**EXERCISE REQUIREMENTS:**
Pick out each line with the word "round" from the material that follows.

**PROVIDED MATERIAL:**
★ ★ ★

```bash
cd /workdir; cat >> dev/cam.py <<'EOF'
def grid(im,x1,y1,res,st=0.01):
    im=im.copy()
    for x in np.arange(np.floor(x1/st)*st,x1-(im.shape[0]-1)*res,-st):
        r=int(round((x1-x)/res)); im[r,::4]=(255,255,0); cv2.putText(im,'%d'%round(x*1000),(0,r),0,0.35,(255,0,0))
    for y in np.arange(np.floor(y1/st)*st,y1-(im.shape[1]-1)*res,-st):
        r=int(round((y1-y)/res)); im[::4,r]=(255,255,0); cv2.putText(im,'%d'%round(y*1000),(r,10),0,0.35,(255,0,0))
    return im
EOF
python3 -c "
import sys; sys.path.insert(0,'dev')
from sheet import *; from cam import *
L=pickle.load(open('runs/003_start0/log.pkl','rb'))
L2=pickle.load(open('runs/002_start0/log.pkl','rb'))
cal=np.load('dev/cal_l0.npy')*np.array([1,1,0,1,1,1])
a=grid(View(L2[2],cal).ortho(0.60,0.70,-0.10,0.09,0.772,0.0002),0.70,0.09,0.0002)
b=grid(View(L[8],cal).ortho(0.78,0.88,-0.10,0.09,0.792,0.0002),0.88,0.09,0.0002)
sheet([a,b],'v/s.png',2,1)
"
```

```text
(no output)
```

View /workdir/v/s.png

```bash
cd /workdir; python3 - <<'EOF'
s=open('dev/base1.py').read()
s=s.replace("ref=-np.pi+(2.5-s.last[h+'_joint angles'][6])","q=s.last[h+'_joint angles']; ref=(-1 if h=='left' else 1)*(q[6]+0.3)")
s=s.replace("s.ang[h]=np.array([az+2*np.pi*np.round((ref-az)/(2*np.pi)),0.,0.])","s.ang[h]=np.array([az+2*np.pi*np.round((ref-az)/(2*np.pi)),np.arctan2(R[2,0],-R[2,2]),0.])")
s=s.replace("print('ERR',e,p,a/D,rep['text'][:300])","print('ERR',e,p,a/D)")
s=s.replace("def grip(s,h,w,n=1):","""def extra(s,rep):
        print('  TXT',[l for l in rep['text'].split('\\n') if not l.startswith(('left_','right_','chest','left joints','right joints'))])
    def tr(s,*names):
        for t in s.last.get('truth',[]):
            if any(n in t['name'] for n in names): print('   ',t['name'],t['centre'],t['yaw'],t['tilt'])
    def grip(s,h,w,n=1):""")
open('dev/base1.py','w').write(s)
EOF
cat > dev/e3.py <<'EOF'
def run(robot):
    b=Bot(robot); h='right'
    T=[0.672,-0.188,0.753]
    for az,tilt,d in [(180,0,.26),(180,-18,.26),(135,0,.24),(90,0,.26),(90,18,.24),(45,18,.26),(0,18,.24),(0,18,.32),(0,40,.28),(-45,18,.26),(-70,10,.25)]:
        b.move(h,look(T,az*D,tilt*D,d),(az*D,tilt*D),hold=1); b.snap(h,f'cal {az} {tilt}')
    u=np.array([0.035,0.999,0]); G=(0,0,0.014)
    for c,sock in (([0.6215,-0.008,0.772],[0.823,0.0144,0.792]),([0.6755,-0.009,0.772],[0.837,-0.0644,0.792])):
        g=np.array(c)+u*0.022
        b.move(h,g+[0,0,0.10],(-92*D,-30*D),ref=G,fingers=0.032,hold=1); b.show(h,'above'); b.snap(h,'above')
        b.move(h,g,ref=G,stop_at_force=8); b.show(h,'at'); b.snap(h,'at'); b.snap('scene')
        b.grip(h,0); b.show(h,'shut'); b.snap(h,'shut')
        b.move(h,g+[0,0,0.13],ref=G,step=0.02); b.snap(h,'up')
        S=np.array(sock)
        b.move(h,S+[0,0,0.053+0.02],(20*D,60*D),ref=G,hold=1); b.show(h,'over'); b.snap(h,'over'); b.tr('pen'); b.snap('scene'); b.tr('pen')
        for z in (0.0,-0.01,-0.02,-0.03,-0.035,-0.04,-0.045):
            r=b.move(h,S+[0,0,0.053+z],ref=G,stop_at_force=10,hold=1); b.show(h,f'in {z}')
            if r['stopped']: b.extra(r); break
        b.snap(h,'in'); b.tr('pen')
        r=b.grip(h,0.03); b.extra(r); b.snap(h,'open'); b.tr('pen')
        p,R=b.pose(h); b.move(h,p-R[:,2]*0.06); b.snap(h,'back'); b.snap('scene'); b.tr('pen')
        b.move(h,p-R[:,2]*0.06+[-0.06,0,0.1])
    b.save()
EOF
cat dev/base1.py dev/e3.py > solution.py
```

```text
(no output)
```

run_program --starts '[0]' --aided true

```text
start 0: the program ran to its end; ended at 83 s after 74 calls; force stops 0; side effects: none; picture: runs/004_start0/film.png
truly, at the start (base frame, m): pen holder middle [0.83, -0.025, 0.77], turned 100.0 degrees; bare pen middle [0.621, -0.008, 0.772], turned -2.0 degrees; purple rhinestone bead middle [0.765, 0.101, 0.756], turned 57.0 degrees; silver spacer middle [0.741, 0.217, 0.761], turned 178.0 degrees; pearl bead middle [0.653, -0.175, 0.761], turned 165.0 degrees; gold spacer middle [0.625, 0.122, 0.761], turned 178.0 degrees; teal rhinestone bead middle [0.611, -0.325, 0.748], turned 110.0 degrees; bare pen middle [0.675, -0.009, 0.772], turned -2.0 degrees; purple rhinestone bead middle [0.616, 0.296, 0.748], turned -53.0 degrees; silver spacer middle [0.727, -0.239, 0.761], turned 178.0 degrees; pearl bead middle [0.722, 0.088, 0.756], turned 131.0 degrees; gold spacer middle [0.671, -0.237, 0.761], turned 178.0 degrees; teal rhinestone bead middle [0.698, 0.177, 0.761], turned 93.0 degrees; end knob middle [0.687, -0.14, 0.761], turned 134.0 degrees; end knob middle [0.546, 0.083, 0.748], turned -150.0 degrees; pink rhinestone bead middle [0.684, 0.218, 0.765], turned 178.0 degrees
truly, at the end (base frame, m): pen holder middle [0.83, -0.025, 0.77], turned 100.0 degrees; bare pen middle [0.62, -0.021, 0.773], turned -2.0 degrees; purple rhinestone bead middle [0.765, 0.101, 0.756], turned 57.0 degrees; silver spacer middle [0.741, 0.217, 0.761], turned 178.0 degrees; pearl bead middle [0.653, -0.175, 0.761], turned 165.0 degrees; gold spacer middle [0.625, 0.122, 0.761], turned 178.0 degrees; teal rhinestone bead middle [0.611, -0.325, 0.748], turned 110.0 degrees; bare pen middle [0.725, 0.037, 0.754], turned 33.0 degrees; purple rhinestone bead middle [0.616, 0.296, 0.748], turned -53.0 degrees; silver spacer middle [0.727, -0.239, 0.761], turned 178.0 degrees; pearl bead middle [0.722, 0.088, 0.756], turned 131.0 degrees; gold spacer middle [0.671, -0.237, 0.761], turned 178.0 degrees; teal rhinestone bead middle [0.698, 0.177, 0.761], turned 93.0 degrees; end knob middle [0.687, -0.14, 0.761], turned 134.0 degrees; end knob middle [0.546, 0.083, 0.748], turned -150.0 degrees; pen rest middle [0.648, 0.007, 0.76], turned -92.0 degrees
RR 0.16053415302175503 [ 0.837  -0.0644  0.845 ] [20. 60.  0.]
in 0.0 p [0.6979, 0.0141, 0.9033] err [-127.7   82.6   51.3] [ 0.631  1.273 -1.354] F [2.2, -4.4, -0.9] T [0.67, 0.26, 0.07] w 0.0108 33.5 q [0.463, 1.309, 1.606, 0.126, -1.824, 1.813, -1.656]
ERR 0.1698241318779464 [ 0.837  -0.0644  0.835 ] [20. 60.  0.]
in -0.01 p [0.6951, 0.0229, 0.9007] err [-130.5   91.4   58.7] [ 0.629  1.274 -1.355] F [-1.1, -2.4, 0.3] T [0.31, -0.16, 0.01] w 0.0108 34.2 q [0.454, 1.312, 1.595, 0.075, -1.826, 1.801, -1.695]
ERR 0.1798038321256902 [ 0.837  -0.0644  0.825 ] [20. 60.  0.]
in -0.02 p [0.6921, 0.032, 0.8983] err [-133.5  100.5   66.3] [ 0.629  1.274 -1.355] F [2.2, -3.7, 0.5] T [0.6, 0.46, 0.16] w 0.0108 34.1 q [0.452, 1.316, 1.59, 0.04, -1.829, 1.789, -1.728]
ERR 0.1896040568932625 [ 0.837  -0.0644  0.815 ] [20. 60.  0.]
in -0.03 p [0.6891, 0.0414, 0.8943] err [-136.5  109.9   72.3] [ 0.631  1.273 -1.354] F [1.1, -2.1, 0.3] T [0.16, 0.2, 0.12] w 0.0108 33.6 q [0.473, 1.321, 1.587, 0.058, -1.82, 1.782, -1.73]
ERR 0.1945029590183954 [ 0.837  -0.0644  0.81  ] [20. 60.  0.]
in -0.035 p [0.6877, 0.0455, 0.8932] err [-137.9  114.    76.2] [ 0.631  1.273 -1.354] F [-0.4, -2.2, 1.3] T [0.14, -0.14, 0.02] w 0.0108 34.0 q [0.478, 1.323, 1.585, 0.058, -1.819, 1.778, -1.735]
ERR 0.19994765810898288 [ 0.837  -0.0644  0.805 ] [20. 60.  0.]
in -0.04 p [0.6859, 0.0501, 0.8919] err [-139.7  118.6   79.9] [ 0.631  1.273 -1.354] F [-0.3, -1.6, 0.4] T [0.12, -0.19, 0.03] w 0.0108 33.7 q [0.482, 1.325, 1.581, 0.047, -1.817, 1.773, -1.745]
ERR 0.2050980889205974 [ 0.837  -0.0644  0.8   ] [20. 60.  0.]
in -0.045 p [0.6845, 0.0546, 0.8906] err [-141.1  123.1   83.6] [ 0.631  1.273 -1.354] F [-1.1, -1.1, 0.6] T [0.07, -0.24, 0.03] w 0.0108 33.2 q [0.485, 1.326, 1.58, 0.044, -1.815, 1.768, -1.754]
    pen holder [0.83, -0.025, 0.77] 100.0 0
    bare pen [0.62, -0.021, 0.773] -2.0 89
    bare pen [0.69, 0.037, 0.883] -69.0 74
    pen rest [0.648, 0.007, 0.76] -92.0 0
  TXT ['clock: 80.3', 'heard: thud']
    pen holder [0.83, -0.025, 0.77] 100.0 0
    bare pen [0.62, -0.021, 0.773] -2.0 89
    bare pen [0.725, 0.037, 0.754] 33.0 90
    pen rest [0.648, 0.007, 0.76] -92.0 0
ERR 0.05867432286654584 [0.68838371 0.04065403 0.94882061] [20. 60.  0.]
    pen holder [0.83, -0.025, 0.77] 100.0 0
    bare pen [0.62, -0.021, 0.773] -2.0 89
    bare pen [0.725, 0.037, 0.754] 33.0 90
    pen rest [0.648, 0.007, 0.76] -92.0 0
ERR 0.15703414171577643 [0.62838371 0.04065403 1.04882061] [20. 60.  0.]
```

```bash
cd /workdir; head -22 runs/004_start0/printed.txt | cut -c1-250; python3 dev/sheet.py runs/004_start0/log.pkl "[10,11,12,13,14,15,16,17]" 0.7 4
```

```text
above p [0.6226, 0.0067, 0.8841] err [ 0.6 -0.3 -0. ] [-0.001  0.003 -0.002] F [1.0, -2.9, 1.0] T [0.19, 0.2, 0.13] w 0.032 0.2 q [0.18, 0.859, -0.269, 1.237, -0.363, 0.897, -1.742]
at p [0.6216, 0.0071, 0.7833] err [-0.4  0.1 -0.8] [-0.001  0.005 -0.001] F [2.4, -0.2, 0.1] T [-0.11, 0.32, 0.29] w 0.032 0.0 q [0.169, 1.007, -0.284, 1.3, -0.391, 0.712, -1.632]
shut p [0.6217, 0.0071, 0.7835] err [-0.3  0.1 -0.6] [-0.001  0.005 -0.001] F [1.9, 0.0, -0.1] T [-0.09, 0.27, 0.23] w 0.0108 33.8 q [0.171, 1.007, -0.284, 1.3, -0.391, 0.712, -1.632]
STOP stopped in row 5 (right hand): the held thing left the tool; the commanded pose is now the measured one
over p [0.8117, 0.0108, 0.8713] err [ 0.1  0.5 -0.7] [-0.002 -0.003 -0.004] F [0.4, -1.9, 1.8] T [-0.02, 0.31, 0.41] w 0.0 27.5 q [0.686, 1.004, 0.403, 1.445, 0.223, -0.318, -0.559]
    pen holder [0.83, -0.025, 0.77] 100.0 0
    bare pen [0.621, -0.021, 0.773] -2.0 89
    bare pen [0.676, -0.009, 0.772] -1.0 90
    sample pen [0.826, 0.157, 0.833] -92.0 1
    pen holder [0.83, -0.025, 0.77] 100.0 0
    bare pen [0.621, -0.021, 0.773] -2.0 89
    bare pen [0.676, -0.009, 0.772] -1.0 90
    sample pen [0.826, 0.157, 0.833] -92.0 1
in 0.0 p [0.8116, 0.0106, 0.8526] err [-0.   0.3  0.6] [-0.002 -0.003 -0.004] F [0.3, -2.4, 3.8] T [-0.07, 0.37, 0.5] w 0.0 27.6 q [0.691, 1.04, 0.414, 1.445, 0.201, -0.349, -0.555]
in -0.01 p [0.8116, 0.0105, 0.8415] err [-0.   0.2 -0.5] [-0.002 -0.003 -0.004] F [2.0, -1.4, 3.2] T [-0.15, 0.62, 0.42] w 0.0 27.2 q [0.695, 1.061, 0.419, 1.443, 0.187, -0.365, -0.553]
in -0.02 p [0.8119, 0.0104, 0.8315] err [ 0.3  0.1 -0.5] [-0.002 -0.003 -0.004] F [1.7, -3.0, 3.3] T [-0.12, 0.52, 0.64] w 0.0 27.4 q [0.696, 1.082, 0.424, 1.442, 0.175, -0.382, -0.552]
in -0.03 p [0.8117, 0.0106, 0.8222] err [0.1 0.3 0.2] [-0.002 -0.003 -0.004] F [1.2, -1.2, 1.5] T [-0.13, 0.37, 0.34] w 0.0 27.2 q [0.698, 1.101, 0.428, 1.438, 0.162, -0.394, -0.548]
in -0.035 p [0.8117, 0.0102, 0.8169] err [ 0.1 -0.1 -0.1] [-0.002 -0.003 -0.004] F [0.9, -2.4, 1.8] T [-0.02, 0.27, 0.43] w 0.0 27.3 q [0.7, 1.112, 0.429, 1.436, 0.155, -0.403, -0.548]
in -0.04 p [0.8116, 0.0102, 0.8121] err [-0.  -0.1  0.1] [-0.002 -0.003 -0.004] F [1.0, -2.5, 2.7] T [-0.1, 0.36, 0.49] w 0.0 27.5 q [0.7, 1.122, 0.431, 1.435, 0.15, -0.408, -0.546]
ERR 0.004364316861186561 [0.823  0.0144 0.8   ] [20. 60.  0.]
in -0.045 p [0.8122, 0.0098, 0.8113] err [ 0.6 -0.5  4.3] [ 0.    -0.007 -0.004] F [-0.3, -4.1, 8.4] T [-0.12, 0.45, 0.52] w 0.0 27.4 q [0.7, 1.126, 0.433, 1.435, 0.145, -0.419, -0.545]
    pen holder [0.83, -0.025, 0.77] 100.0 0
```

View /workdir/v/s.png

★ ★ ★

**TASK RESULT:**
        r=int(round((x1-x)/res)); im[r,::4]=(255,255,0); cv2.putText(im,'%d'%round(x*1000),(0,r),0,0.35,(255,0,0))
        r=int(round((y1-y)/res)); im[::4,r]=(255,255,0); cv2.putText(im,'%d'%round(y*1000),(r,10),0,0.35,(255,0,0))
s=s.replace("s.ang[h]=np.array([az+2*np.pi*np.round((ref-az)/(2*np.pi)),0.,0.])","s.ang[h]=np.array([az+2*np.pi*np.round((ref-az)/(2*np.pi)),np.arctan2(R[2,0],-R[2,2]),0.])")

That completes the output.